Financial Statement Analysis –
Objective: Put the Numbers in Perspective
REQUIRED: WRITTEN PROJECT
Obtain the most recent annual report for ONE BASE company. The report should contain at least three years of income statement data and two years of balance sheet data. Provide a brief history of the company and include at least two interesting facts.
Base company – Analyze items on the income statement that would be important and relevant to an investor, and discuss whether your company’s performance related to these items appeared to be improving, deteriorating, or remaining stable. Justify your answer using financial ratios, vertical/horizontal analysis, graphs, etc.
Base company – Analyze items on the balance sheet that would be important and relevant to an investor, and discuss whether your company’s performance related to these items appeared to be improving, deteriorating, or remaining stable. Justify your answer using financial ratios, vertical/horizontal analysis, graphs, etc.
Identify 2 (two) items not included in (or derived from) the financial statements that you think would be important to someone considering whether to invest in your company. Discuss your reasons for believing that these two items about the company would be important in making an investment decision. (i.e. Apple’s launch of iPhone has a positive impact on the company’s performance. A company’s culture or image may have positive or negative impact )
Note:
You must upload the entire annual report for the company being discussed.
Your analysis must include page references to relevant portions of the annual reports, and the relevant portions of the annual reports must be highlighted. Your report must also cite the source.
Your analysis is limited to 3 (three) pages, and must be typed, double-spaced, 10-12point font.
Must include: Vertical/Horizontal analysis and at a minimum two ratios. (see below)
a.
Receivables turnover ratio.
b.
Average collection period.
c.
Inventory turnover ratio.
d.
Average days in inventory.
e.
Current ratio.
f.
Acid-test ratio.
g.
Debt to equity ratio.
h.
Times interest earned ratio.
i.
Gross profit ratio (on the MU watches).
j.
Return on assets.
k.
Profit margin.
l.
Asset turnover.
m.
Return on equity.
This analysis focuses on Base Company, examining its income statement and balance sheet to provide insights into its financial performance.

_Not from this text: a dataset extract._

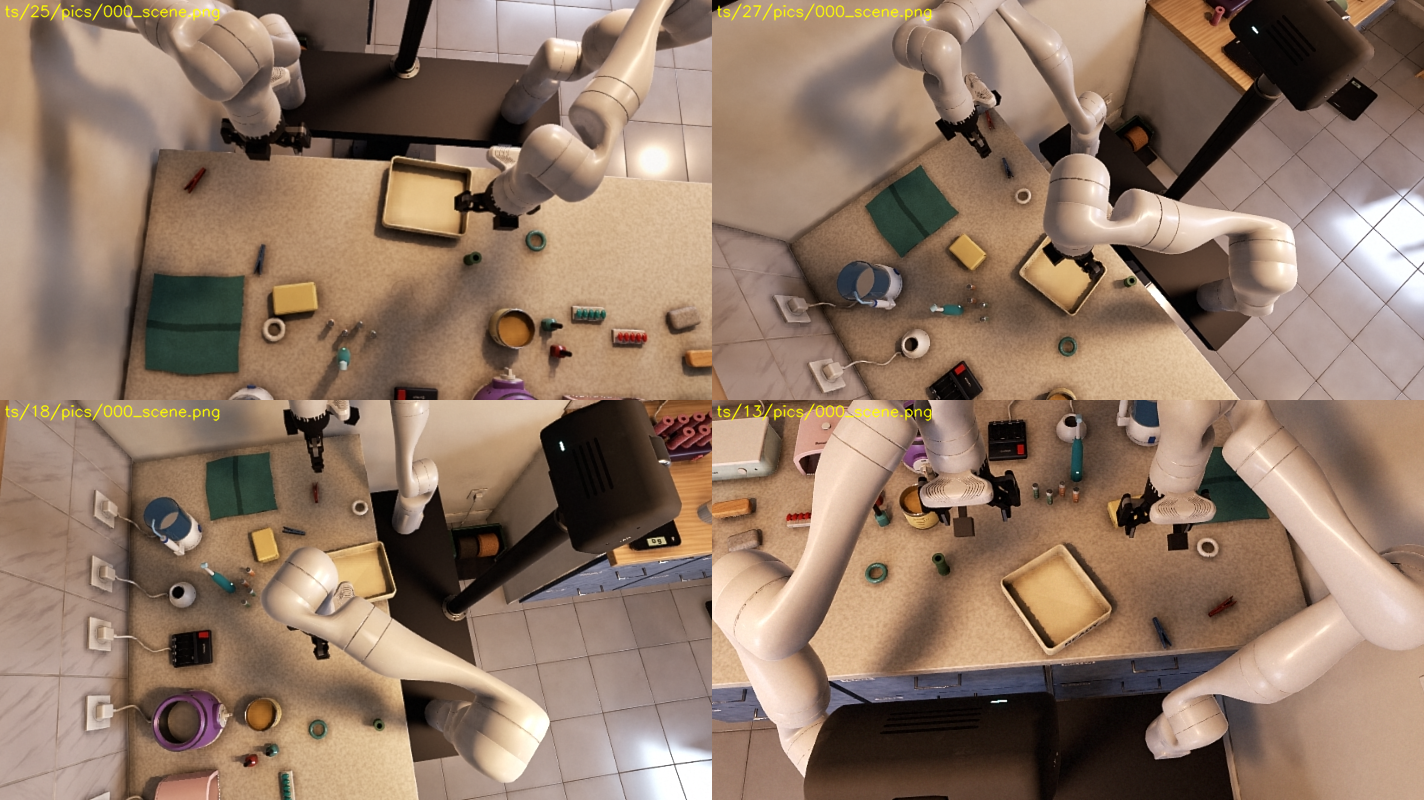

By utilizing financial ratios, vertical/horizontal analysis, and other tools, we aim to assess the company’s performance and identify key factors relevant to investors’ decision-making process.
Base Company, founded in [year], has emerged as a prominent player in the [industry]. With its strong market presence, the company has experienced significant growth and expansion over the years. Two interesting facts about Base Company include [fact 1] and [fact 2], highlighting its innovative product offerings and strategic partnerships.
To evaluate the company’s performance on the income statement, we will focus on key items relevant to investors. The following financial ratios and analysis techniques provide insights into the company’s financial performance:
We calculate the gross profit ratio by dividing gross profit by net sales. Comparing this ratio over the years, we can determine if the company’s profitability from core operations is improving, deteriorating, or remaining stable.
The profit margin is obtained by dividing net income by net sales. Analyzing this ratio helps us understand the company’s ability to generate profit from its sales revenue.
The balance sheet reveals important financial information about the company’s assets, liabilities, and equity. Key items relevant to investors include:
The current ratio is calculated by dividing current assets by current liabilities. It provides insight into the company’s ability to meet short-term obligations. Analyzing the trend of this ratio helps determine if the company’s liquidity position is improving, deteriorating, or stable.
The debt to equity ratio is obtained by dividing total debt by total equity. It highlights the company’s financial leverage and indicates the proportion of financing provided by creditors versus shareholders.
While financial statements provide valuable information, certain non-financial factors can influence investment decisions. Two important considerations for potential investors in Base Company include:
Base Company’s ability to innovate and adapt to changing technology trends is crucial. Launching new products, embracing emerging technologies, and staying ahead of competitors can positively impact the company’s performance and market position.
A company’s brand image, market reputation, and consumer perception play a significant role in its success. Positive customer experiences, strong brand loyalty, and effective marketing strategies can contribute to increased sales and long-term profitability.
In conclusion, Base Company’s financial performance analysis reveals insights into its income statement and balance sheet. By evaluating relevant financial ratios, conducting vertical/horizontal analysis, and considering non-financial factors, we can assess the company’s performance and potential investment attractiveness. It is essential for potential investors to analyze both financial and non-financial aspects to make informed investment decisions.